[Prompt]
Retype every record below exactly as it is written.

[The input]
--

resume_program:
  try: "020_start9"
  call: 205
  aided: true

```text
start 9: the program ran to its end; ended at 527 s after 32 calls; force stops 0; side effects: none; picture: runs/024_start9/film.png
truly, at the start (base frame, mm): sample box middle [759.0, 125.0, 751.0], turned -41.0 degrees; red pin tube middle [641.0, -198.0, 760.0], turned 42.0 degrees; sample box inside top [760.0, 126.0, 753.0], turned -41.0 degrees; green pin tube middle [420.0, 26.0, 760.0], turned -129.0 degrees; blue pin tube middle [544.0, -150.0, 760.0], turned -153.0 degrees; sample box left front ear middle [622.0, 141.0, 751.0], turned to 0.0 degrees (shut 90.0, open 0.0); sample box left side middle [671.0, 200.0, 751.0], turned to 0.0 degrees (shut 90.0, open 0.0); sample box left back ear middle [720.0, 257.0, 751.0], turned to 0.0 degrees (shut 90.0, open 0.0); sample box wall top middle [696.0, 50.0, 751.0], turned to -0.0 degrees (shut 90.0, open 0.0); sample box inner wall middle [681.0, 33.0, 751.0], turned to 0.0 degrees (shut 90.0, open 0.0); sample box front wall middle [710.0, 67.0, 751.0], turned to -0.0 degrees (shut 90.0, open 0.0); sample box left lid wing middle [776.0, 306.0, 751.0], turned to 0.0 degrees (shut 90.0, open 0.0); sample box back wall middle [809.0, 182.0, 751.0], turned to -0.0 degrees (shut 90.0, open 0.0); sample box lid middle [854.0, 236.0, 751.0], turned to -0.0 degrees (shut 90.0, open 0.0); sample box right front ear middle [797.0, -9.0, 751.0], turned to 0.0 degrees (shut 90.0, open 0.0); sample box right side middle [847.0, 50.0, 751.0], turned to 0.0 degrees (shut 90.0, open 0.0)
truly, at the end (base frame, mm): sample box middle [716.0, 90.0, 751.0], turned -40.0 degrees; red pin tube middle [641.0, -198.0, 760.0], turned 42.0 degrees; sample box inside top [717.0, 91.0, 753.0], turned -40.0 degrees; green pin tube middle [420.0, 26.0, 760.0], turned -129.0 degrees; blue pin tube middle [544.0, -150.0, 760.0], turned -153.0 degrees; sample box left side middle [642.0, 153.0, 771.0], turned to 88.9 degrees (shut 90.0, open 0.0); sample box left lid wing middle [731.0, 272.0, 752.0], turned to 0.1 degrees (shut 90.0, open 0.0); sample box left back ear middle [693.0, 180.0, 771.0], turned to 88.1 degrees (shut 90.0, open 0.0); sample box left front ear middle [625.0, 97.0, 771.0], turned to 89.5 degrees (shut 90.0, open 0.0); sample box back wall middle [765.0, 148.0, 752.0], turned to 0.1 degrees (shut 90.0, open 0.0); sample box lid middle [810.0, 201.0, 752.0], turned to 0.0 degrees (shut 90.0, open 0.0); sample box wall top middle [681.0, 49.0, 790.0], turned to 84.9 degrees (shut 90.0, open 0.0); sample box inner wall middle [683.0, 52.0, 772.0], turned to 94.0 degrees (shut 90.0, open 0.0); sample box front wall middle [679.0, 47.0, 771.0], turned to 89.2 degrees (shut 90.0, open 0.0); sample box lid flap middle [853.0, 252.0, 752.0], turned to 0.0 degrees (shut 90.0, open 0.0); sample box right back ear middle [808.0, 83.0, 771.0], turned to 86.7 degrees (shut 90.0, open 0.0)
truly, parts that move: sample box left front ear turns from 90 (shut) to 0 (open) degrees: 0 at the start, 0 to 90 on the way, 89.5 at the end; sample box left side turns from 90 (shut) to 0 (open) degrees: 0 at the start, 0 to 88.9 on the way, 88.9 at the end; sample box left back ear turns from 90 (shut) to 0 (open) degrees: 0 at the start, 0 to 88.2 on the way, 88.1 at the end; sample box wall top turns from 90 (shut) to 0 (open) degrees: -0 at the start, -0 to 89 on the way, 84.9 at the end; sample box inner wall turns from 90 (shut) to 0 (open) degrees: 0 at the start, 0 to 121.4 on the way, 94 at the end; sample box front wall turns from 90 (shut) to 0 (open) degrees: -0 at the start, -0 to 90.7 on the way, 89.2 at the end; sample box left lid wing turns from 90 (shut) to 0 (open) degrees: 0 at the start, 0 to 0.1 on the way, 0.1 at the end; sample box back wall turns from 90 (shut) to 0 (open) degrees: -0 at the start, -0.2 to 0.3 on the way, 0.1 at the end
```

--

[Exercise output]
resume_program:
  try: "020_start9"
  call: 205
  aided: true

```text
start 9: the program ran to its end; ended at 527 s after 32 calls; force stops 0; side effects: none; picture: runs/024_start9/film.png
truly, at the start (base frame, mm): sample box middle [759.0, 125.0, 751.0], turned -41.0 degrees; red pin tube middle [641.0, -198.0, 760.0], turned 42.0 degrees; sample box inside top [760.0, 126.0, 753.0], turned -41.0 degrees; green pin tube middle [420.0, 26.0, 760.0], turned -129.0 degrees; blue pin tube middle [544.0, -150.0, 760.0], turned -153.0 degrees; sample box left front ear middle [622.0, 141.0, 751.0], turned to 0.0 degrees (shut 90.0, open 0.0); sample box left side middle [671.0, 200.0, 751.0], turned to 0.0 degrees (shut 90.0, open 0.0); sample box left back ear middle [720.0, 257.0, 751.0], turned to 0.0 degrees (shut 90.0, open 0.0); sample box wall top middle [696.0, 50.0, 751.0], turned to -0.0 degrees (shut 90.0, open 0.0); sample box inner wall middle [681.0, 33.0, 751.0], turned to 0.0 degrees (shut 90.0, open 0.0); sample box front wall middle [710.0, 67.0, 751.0], turned to -0.0 degrees (shut 90.0, open 0.0); sample box left lid wing middle [776.0, 306.0, 751.0], turned to 0.0 degrees (shut 90.0, open 0.0); sample box back wall middle [809.0, 182.0, 751.0], turned to -0.0 degrees (shut 90.0, open 0.0); sample box lid middle [854.0, 236.0, 751.0], turned to -0.0 degrees (shut 90.0, open 0.0); sample box right front ear middle [797.0, -9.0, 751.0], turned to 0.0 degrees (shut 90.0, open 0.0); sample box right side middle [847.0, 50.0, 751.0], turned to 0.0 degrees (shut 90.0, open 0.0)
truly, at the end (base frame, mm): sample box middle [716.0, 90.0, 751.0], turned -40.0 degrees; red pin tube middle [641.0, -198.0, 760.0], turned 42.0 degrees; sample box inside top [717.0, 91.0, 753.0], turned -40.0 degrees; green pin tube middle [420.0, 26.0, 760.0], turned -129.0 degrees; blue pin tube middle [544.0, -150.0, 760.0], turned -153.0 degrees; sample box left side middle [642.0, 153.0, 771.0], turned to 88.9 degrees (shut 90.0, open 0.0); sample box left lid wing middle [731.0, 272.0, 752.0], turned to 0.1 degrees (shut 90.0, open 0.0); sample box left back ear middle [693.0, 180.0, 771.0], turned to 88.1 degrees (shut 90.0, open 0.0); sample box left front ear middle [625.0, 97.0, 771.0], turned to 89.5 degrees (shut 90.0, open 0.0); sample box back wall middle [765.0, 148.0, 752.0], turned to 0.1 degrees (shut 90.0, open 0.0); sample box lid middle [810.0, 201.0, 752.0], turned to 0.0 degrees (shut 90.0, open 0.0); sample box wall top middle [681.0, 49.0, 790.0], turned to 84.9 degrees (shut 90.0, open 0.0); sample box inner wall middle [683.0, 52.0, 772.0], turned to 94.0 degrees (shut 90.0, open 0.0); sample box front wall middle [679.0, 47.0, 771.0], turned to 89.2 degrees (shut 90.0, open 0.0); sample box lid flap middle [853.0, 252.0, 752.0], turned to 0.0 degrees (shut 90.0, open 0.0); sample box right back ear middle [808.0, 83.0, 771.0], turned to 86.7 degrees (shut 90.0, open 0.0)
truly, parts that move: sample box left front ear turns from 90 (shut) to 0 (open) degrees: 0 at the start, 0 to 90 on the way, 89.5 at the end; sample box left side turns from 90 (shut) to 0 (open) degrees: 0 at the start, 0 to 88.9 on the way, 88.9 at the end; sample box left back ear turns from 90 (shut) to 0 (open) degrees: 0 at the start, 0 to 88.2 on the way, 88.1 at the end; sample box wall top turns from 90 (shut) to 0 (open) degrees: -0 at the start, -0 to 89 on the way, 84.9 at the end; sample box inner wall turns from 90 (shut) to 0 (open) degrees: 0 at the start, 0 to 121.4 on the way, 94 at the end; sample box front wall turns from 90 (shut) to 0 (open) degrees: -0 at the start, -0 to 90.7 on the way, 89.2 at the end; sample box left lid wing turns from 90 (shut) to 0 (open) degrees: 0 at the start, 0 to 0.1 on the way, 0.1 at the end; sample box back wall turns from 90 (shut) to 0 (open) degrees: -0 at the start, -0.2 to 0.3 on the way, 0.1 at the end
```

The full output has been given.